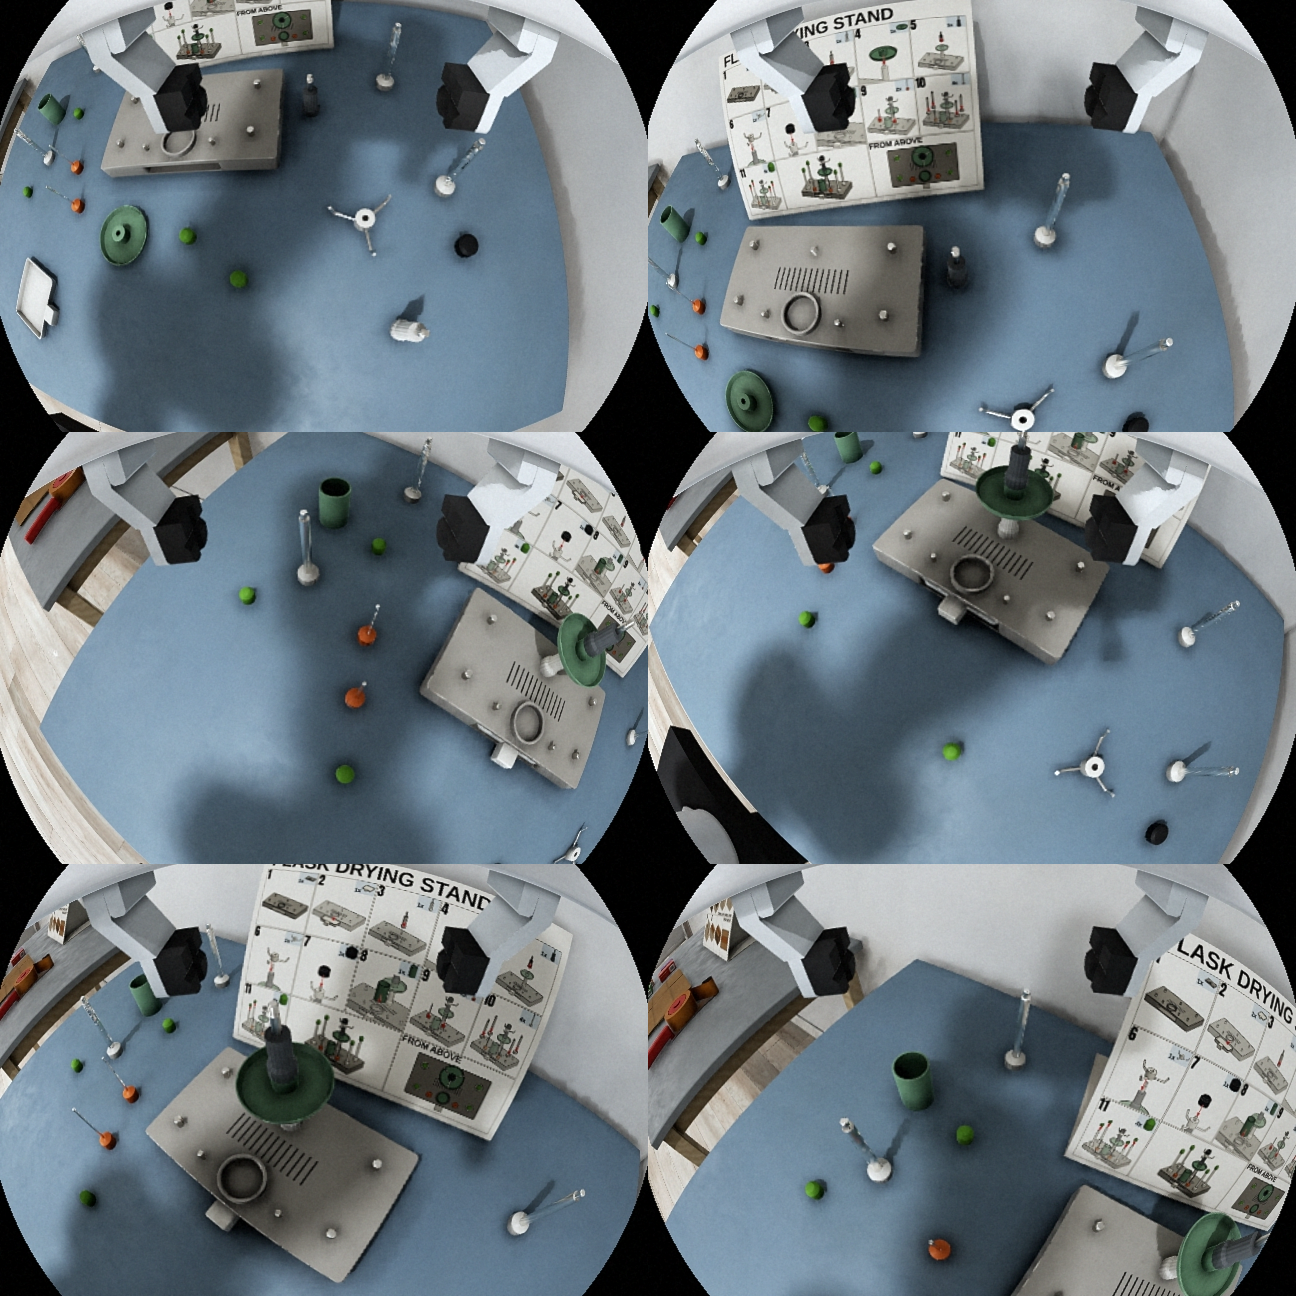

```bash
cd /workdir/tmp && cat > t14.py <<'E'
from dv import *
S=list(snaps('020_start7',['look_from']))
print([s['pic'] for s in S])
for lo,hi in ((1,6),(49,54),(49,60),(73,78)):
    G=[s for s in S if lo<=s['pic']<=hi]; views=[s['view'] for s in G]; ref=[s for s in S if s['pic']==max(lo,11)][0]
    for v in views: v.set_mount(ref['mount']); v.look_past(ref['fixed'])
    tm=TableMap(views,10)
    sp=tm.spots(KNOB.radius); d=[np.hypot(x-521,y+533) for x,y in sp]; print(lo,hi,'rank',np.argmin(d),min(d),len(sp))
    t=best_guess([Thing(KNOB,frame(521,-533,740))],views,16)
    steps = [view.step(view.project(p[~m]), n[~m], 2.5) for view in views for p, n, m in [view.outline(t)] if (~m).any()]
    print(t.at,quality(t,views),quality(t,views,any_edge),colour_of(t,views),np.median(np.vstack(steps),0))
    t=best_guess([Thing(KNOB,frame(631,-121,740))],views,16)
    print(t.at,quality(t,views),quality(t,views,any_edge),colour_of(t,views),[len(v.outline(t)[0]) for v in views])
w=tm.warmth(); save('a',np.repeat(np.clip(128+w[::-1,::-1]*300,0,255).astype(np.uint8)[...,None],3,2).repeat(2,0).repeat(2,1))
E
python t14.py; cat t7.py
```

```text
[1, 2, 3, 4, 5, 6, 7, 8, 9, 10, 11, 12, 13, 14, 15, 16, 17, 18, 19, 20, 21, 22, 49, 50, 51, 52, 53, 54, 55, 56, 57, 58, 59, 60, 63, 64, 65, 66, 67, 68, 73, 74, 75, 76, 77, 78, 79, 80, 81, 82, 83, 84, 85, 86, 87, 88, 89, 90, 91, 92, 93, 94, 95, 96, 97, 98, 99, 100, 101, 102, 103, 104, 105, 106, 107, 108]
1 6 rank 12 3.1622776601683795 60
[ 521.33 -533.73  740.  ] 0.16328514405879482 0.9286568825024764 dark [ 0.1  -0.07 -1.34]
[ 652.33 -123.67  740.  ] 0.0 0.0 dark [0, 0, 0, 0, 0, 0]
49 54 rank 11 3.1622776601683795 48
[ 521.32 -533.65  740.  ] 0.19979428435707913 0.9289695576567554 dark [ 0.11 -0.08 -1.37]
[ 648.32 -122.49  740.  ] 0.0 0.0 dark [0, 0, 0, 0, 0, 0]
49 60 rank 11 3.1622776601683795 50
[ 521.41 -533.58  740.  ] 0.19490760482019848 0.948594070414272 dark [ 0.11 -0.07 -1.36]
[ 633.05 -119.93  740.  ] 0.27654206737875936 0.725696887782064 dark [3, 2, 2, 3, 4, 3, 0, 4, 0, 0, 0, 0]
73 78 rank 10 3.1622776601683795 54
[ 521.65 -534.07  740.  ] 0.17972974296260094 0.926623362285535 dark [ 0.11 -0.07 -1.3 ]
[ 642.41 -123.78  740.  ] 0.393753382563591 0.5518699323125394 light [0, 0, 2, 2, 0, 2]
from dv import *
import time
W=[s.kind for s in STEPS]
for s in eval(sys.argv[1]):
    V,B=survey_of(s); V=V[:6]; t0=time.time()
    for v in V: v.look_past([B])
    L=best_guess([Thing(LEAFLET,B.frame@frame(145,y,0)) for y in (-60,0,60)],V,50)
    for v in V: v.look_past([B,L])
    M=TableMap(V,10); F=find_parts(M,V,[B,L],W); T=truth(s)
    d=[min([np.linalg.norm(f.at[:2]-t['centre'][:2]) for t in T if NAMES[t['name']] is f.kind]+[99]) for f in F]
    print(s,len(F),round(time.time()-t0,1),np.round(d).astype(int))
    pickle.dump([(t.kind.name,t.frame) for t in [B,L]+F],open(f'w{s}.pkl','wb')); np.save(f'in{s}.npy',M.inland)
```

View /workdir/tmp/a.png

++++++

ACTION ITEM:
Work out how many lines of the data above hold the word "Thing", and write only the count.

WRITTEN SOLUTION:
3